Question

log base 9 ( 3 log base 2( 1 + log base 3 (1+ 2 log x base 2)))=1/2

Answer 1

Solution!!

$\sf \log _{9}(3\log _{2}(1+\log _{3}(1+2\log _{2}(x))))=\dfrac{1}{2}$

Convert the logarithm into exponential form using the fact that $\sf \log _{a}(x)=b\:is\:equal\:to\:x=a^{b}$.

$\sf 3\log _{2}(1+\log _{3}(1+2\log _{2}(x)))=9^{\frac{1}{2}}$

Write the number in exponential form with the base of 3.

$\sf 3\log _{2}(1+\log _{3}(1+2\log _{2}(x)))=(3^{2})^{\frac{1}{2}}$

Simplify the expression by multiplying exponents.

$\sf 3\log _{2}(1+\log _{3}(1+2\log _{2}(x)))=3$

Divide both sides of the equation by 3.

$\sf \log _{2}(1+\log _{3}(1+2\log _{2}(x)))=1$

Convert the logarithm into exponential form again using the fact that $\sf \log _{a}(x)=b\:is\:equal\:to\:x=a^{b}$.

$\sf 1+\log _{3}(1+2\log _{2}(x))=2^{1}$

Any expression raised to the power of 1 equals itself.

$\sf 1+\log _{3}(1+2\log _{2}(x))=2$

Move the constant to the right-hand side and change its sign.

$\sf \log_{3}(1+2\log _{2}(x))=2-1$

Subtract the numbers.

$\sf \log_{3}(1+2\log _{2}(x))=1$

Convert the logarithm into exponential form again using the fact that $\sf \log _{a}(x)=b\:is\:equal\:to\:x=a^{b}$.

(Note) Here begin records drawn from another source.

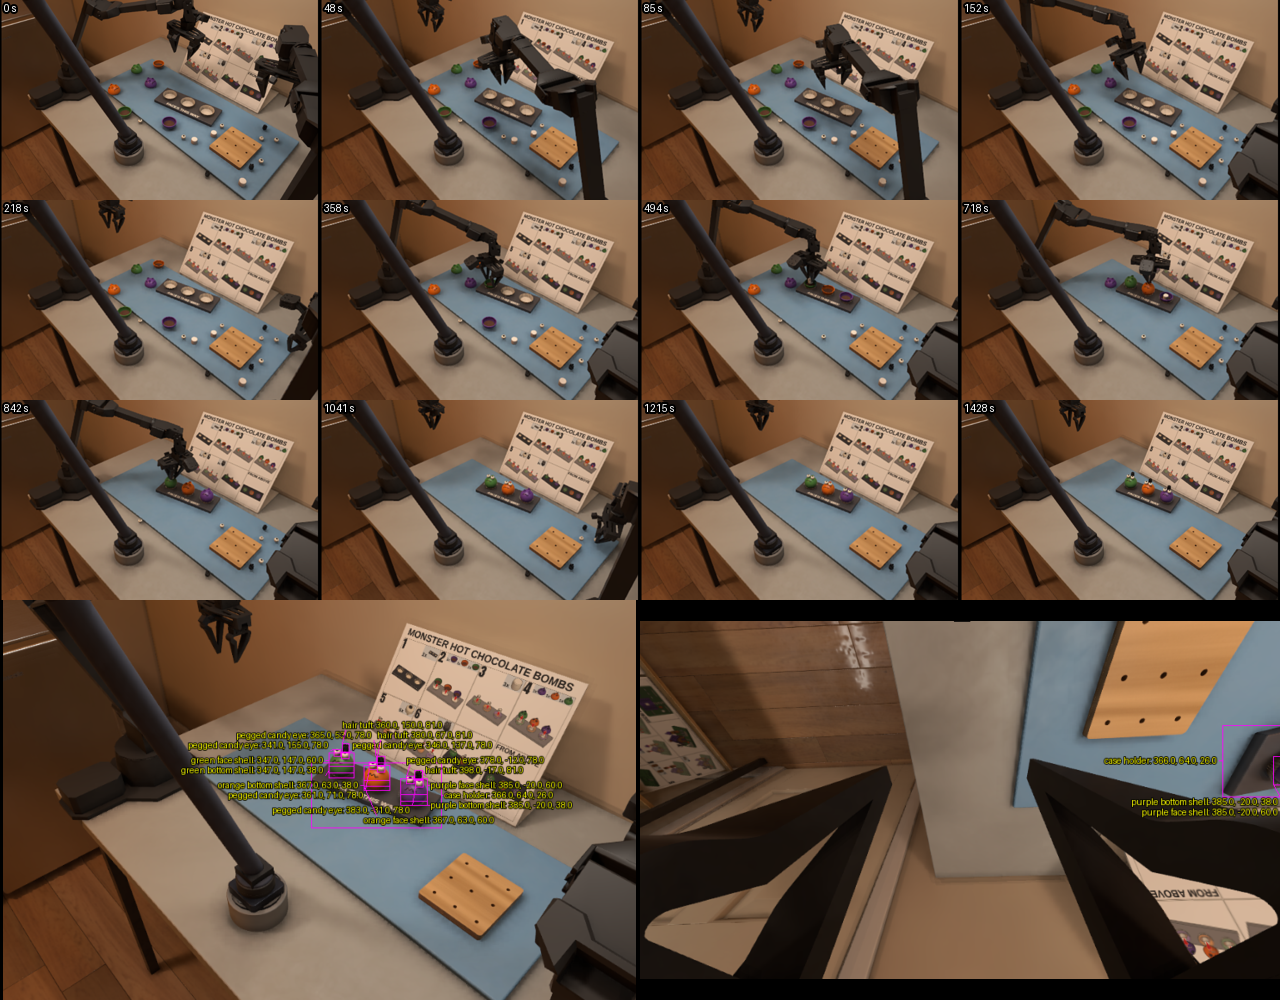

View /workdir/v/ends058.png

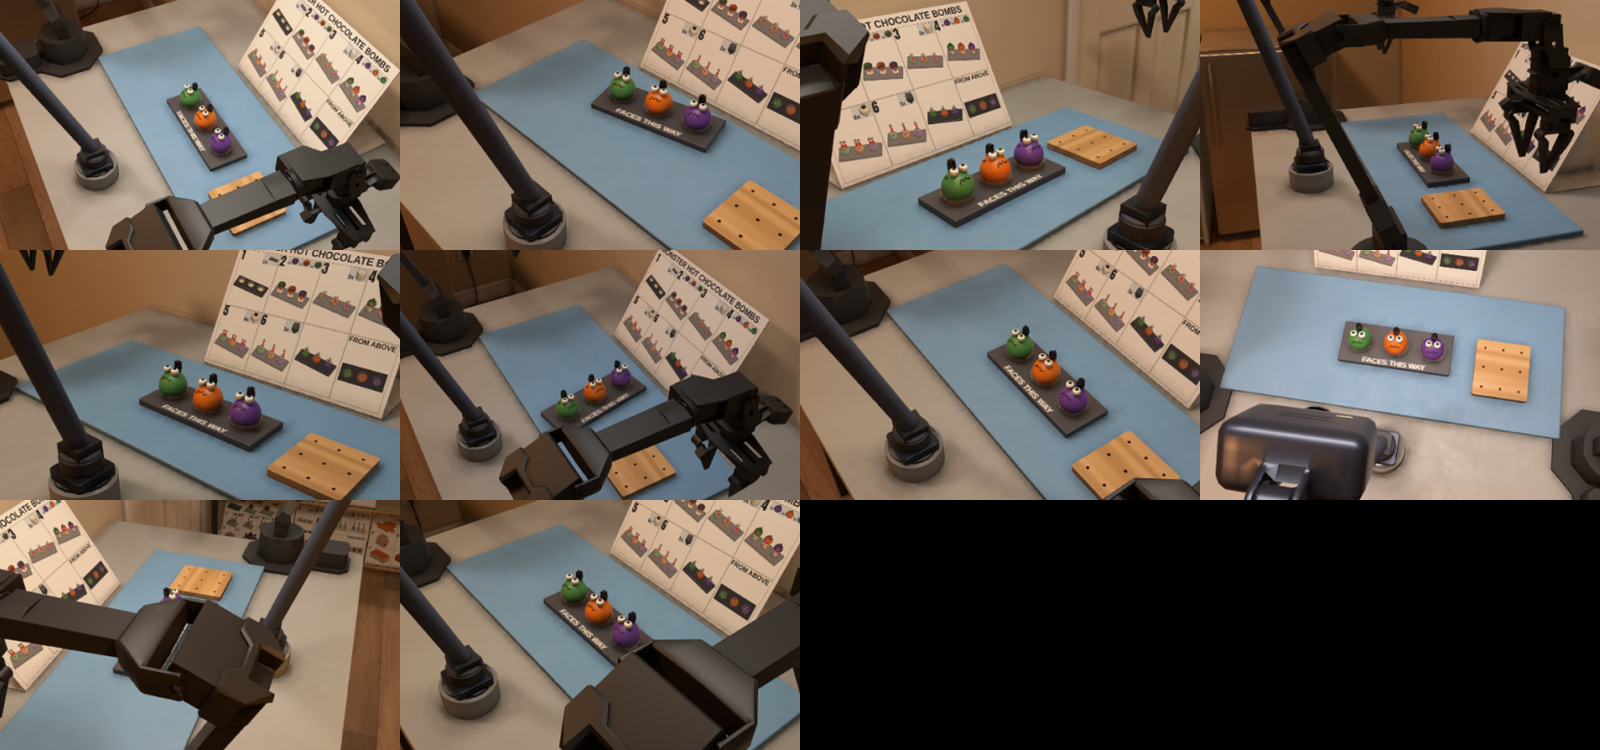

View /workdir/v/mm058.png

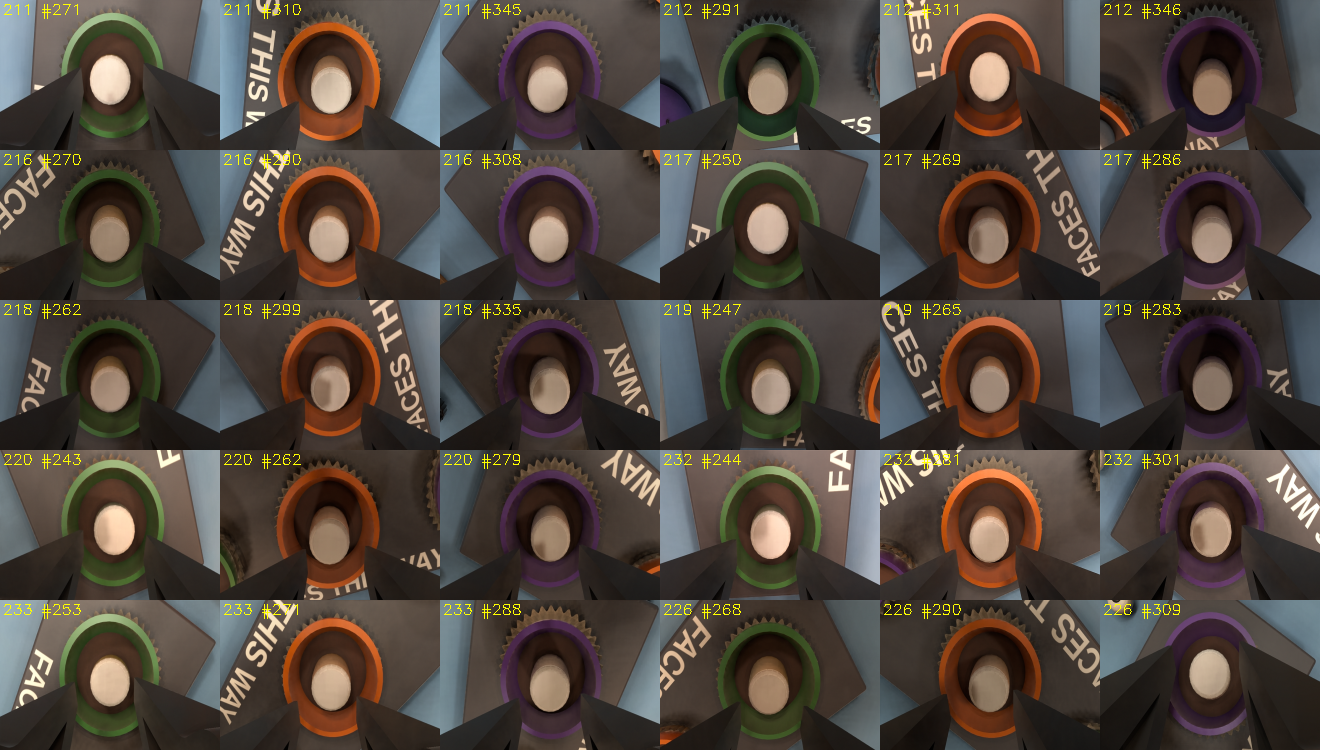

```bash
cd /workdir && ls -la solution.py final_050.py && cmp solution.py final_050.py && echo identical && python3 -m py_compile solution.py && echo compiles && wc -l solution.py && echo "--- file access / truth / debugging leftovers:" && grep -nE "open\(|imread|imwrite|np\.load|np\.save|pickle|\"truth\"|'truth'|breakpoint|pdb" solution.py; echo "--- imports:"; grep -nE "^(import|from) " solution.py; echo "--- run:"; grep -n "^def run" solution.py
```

$\sf 1+2\log _{2}(x)=3^{1}$

Any expression raised to the power of 1 equals itself.

$\sf 1+2\log _{2}(x)=3$

Move the constant to the right-hand and change its sign.

$\sf 2\log _{2}(x)=3-1$

Subtract the numbers.

$\sf 2\log _{2}(x)=2$

Divide both sides of the equation by 2.

$\sf \log _{2}(x)=1$

Convert the logarithm into exponential form again using the fact that $\sf \log _{a}(x)=b\:is\:equal\:to\:x=a^{b}$.

$\sf x=2^{1}$

Any expression raised to the power of 1 equals itself.

$\sf x=2$